Il Papa Gregorio XVI. 
Venerabili Fratelli e diletti Figli, salute e Apostolica Benedizione.

Il compito dell’ufficio apostolico, affidato da Dio alla Nostra umile persona, richiede di vigilare assiduamente e con forza per custodire il gregge del Signore, e di indirizzare in modo particolare gl’intenti e gli sforzi, per quel tanto che Ci è possibile, là dove sembra che la salvezza eterna delle pecore e la stessa Religione Cattolica siano messe in pericolo.
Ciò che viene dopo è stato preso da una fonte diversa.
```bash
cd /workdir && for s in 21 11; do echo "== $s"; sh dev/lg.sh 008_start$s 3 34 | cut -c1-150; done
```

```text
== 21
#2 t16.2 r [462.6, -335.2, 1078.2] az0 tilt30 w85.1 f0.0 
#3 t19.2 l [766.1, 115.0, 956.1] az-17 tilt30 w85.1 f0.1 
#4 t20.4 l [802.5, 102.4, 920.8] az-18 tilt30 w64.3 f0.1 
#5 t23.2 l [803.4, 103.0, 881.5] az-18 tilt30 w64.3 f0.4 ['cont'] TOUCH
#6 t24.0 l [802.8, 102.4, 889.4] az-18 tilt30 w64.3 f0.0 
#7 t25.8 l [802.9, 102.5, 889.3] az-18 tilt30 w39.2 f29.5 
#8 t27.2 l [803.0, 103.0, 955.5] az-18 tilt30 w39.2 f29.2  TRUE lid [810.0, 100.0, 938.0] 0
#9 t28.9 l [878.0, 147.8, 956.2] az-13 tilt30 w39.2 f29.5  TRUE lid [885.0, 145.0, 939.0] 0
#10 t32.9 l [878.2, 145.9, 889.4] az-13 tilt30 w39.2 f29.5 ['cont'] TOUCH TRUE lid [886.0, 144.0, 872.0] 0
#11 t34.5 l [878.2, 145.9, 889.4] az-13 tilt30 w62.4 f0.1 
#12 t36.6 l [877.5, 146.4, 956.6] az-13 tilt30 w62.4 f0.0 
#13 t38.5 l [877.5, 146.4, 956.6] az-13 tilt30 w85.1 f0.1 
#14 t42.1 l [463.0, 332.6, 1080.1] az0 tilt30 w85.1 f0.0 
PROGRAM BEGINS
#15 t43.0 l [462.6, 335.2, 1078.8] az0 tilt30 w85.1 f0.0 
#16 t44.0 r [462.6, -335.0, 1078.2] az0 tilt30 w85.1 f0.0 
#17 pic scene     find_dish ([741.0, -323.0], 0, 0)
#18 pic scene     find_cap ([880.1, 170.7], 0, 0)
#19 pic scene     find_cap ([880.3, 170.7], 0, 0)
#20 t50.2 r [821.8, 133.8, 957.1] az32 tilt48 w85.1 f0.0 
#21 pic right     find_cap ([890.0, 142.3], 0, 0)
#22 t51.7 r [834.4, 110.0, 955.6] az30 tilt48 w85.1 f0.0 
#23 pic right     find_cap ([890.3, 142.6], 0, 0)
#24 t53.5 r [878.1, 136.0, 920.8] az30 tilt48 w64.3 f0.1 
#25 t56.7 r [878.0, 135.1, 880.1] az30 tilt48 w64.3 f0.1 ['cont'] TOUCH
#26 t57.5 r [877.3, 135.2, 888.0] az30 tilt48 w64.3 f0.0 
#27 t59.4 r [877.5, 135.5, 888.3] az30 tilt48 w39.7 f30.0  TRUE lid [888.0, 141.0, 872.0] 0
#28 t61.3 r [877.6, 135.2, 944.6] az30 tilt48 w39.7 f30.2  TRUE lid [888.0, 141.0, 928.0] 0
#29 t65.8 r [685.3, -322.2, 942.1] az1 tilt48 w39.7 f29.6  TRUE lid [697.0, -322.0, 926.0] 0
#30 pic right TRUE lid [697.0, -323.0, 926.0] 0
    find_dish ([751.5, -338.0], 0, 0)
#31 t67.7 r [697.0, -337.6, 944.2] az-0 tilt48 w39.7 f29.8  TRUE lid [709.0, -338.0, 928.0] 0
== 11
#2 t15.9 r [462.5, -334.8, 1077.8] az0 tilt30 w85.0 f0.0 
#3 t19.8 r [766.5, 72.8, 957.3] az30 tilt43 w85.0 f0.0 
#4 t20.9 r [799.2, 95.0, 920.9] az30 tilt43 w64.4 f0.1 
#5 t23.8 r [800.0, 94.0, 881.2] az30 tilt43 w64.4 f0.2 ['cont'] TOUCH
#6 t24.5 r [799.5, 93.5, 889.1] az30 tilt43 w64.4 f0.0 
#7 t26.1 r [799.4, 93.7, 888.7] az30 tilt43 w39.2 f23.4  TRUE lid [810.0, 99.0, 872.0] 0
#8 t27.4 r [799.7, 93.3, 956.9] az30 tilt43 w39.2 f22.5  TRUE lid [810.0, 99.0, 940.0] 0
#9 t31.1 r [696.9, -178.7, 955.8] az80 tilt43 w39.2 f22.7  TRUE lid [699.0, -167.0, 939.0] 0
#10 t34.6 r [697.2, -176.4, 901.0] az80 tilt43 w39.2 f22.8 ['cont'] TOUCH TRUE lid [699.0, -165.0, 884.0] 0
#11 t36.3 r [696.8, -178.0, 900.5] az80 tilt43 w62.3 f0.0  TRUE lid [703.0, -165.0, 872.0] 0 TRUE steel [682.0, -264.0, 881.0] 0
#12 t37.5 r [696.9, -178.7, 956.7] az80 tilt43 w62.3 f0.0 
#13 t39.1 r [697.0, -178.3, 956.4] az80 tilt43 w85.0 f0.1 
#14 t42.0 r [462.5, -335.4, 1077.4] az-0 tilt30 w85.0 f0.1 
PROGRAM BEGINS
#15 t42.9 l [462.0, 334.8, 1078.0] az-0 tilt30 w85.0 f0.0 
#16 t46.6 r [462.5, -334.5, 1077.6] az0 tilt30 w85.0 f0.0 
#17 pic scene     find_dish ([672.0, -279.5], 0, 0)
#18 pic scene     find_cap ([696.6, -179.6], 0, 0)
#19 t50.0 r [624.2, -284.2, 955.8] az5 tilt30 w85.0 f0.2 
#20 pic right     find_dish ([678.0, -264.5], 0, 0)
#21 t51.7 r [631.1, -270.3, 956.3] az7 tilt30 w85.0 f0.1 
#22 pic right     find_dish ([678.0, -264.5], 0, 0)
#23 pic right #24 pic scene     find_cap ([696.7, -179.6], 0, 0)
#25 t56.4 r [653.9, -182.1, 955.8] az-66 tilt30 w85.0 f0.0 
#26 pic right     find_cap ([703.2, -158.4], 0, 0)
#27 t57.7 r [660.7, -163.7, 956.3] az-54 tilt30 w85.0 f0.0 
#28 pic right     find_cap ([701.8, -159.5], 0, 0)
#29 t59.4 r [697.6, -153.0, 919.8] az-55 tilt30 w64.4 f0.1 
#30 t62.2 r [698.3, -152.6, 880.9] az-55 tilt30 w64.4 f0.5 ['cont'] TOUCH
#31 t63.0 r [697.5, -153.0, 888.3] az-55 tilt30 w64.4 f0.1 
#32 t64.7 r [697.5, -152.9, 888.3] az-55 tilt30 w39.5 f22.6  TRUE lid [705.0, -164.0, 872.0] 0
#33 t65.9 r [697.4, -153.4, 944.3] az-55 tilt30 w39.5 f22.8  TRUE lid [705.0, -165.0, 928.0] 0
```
Siamo infatti a perfetta conoscenza, e ne siamo profondamente addolorati, che in codeste regioni gli avversari, con perfidia e non senza effettivi risultati, tramano in molte cose che vanno direttamente a danno esplicito del gregge cristiano e a detrimento della situazione della cattolicità. Il Nostro dolore è accresciuto dal fatto che costoro, per ingannare le persone semplici, sostengono di non voler per nulla intaccare l’integrità della fede, intenti soltanto a salvaguardare i diritti pertinenti al potere laicale. Si preoccupano però di stabilire e sancire tali presunti diritti con rivendicazioni di diritto pubblico del tutto false, sostenute da dottrine erronee e perverse, largamente insinuate e propagate. Di qui l’indizione di assemblee e consultazioni, con cui osano dichiarare e definire una normativa sicura, attraverso la quale il potere secolare può liberamente intervenire negli affari ecclesiastici.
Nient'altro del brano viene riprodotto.